Yeni Avrupa denklemi

AHMET Davutoğlu’nun İstanbul’daki dış politika yazarlarıyla yaptığı toplantıların en hoş tarafı, onun sorgulamaya açık olan yönüydü.

Haberin Devamı

Davutoğlu, Bildt, Sarkozy Yeni Avrupa denklemi

Akademik kimliğinin de etkisi var mutlaka.

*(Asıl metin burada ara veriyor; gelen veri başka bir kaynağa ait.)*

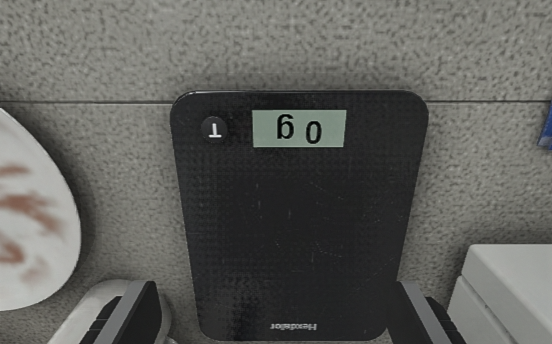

Dış politika sürecinde halkı bilgilendirmenin önemini kavrayan ender siyaset yapıcılardandı. Üç yılı aşkın süren bu ufuk turlarının sonuncusunda, yani Cuma günü Davutoğlu karşımıza Dışişleri Bakanı olarak oturdu ve önümüzdeki dönemle ilgili AKP hükümetinin gündemine ilişkin çok önemli ipuçları verdi.

Biz, Davutoğlu ile Avrupa Birliği ile ilgili süreci tartışırken, Fransız basını da Sarkozy’nin 2 Haziran’da yapacağı İsveç ziyaretini neden ertelediğini sorguluyordu.

Le Monde Gazetesi’nin, kimliğini açıklamayan bir diplomata dayandırdığı haberine göre, Sarkozy Türkiye yüzünden bu ziyareti ertelemişti. Önümüzdeki hafta yapılacak Avrupa Parlamentosu seçimlerini Türkiye karşıtlığı üzerine kuran, ama muhalifleri tarafından "Fransa’nın başkanlık döneminde Türkiye ile fasıl açtın, iki yüzlüsün" diye suçlanan Sarkozy, İsveç Dışişleri Bakanı Carl Bildt’in birkaç gün önce muhafazakar Le Figaro Gazetesi’ne verdiği demeçte, "Avrupa Birliği genişlemeye devam etmeli, Türkiye’yi de içine almalıdır" demesi yüzünden ziyareti iptal etmişti. Dönem başkanlığına hazırlanan İsveç ile Türkiye nedeniyle daha ilk gün sorun yaşamak istememiş, ziyareti 3 Temmuz’a, Avrupa Parlamentosu seçimleri sonrasına ertelemişti.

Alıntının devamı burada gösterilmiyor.